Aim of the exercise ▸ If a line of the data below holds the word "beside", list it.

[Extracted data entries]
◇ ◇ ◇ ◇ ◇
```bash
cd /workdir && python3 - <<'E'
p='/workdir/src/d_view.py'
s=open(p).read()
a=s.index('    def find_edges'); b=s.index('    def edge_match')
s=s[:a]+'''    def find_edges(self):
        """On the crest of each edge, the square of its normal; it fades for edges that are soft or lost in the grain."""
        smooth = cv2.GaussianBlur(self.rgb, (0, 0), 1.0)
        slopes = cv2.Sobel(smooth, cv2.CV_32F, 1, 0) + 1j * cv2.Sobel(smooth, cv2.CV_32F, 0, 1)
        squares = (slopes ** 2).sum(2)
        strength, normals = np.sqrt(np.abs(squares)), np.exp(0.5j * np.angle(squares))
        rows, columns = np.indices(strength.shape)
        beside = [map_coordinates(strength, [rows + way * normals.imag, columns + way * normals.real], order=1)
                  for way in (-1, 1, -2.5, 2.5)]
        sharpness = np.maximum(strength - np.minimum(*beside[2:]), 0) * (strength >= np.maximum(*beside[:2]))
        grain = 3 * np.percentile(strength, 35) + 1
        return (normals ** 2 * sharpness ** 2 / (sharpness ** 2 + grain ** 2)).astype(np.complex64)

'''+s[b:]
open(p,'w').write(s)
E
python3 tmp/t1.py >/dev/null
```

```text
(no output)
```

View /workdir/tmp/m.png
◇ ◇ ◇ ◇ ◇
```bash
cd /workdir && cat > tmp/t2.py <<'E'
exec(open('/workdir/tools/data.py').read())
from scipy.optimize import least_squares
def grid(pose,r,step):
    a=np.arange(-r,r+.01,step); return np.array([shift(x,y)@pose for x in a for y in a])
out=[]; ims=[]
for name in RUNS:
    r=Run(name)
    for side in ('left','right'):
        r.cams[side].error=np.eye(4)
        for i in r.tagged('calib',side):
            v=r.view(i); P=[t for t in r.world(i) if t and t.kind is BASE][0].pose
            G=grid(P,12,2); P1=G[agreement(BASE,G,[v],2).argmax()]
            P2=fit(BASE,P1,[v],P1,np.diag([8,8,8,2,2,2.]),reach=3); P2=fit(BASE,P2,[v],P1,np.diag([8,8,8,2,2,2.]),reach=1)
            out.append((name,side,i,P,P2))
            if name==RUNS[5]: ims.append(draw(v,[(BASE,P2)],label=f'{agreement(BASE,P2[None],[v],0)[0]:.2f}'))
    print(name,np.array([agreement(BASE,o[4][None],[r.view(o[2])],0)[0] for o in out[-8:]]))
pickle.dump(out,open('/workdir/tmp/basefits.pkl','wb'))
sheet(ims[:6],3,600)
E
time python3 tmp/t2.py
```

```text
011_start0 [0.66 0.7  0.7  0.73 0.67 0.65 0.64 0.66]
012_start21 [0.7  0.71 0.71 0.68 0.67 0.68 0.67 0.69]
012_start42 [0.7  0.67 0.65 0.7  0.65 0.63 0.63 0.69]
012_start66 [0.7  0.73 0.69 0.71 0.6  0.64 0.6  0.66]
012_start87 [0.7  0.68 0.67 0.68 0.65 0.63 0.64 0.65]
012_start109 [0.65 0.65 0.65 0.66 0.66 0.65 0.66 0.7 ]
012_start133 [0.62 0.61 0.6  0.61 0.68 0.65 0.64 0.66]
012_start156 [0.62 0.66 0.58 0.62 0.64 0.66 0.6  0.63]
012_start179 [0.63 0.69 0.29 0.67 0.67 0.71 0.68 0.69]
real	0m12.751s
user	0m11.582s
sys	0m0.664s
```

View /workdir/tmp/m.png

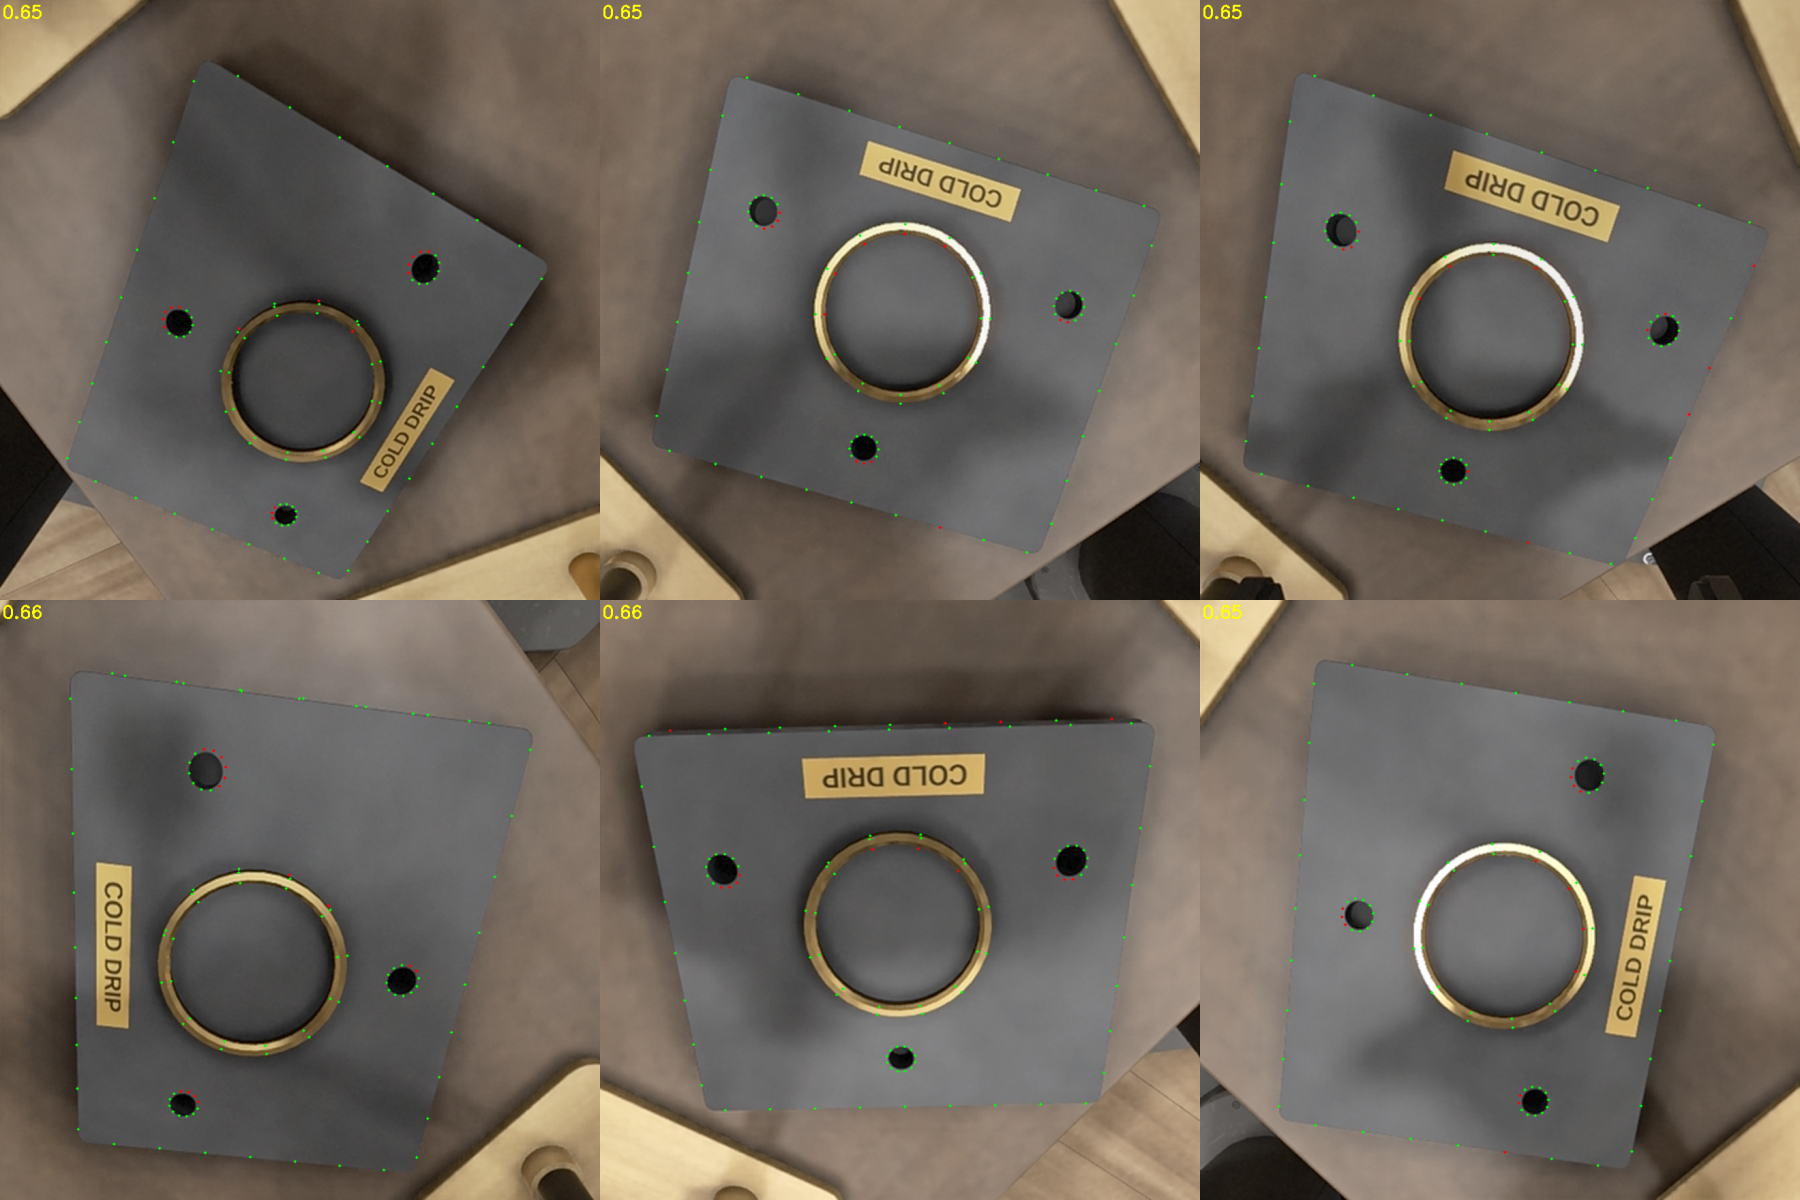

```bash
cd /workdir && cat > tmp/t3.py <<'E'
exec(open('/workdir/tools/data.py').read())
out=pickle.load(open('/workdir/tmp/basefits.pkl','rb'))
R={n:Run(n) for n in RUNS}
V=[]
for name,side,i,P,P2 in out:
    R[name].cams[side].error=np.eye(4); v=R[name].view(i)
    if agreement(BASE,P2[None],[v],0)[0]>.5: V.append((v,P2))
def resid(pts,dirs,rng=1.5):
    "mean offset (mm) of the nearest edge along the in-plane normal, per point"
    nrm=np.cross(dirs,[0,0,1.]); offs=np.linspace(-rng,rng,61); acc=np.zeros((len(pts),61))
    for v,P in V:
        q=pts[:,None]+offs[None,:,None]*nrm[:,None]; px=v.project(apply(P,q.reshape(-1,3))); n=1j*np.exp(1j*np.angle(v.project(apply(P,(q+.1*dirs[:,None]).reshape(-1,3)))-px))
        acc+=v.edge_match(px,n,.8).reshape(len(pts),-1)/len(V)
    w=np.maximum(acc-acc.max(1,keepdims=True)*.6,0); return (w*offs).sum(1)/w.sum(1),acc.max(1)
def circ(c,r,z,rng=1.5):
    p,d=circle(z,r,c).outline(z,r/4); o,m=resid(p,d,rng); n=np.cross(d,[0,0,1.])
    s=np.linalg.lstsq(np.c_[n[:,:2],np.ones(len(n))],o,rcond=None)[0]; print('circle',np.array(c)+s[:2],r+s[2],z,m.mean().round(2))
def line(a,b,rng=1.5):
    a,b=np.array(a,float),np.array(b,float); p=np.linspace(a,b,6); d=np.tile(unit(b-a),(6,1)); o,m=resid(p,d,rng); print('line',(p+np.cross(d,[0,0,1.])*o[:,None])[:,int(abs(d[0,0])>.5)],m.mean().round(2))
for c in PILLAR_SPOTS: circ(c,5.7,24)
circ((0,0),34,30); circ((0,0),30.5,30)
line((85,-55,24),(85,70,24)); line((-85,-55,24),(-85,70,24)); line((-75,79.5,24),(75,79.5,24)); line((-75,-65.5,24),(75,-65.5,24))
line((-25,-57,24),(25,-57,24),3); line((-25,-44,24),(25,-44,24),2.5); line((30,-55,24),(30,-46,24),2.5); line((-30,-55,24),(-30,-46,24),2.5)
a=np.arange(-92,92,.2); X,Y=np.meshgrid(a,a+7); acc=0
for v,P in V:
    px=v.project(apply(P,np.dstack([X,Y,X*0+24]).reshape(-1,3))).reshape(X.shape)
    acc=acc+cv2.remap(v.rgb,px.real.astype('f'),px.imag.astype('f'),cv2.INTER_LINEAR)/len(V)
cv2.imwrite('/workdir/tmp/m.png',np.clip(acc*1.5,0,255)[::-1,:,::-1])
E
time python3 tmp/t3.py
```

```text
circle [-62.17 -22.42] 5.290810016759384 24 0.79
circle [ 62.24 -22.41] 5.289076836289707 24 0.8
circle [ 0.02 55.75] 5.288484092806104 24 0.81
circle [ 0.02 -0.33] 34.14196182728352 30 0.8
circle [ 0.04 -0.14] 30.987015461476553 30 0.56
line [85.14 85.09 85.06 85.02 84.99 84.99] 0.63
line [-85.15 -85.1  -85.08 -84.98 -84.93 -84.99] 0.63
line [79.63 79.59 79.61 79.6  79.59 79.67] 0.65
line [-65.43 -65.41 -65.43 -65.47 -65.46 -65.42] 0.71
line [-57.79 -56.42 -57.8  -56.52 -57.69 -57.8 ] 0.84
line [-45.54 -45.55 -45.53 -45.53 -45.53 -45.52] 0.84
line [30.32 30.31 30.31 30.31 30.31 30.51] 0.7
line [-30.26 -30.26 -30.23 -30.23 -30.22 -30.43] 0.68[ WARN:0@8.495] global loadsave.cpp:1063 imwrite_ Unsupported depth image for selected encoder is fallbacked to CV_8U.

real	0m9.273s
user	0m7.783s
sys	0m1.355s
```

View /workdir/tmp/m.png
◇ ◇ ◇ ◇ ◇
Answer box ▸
        beside = [map_coordinates(strength, [rows + way * normals.imag, columns + way * normals.real], order=1)
        sharpness = np.maximum(strength - np.minimum(*beside[2:]), 0) * (strength >= np.maximum(*beside[:2]))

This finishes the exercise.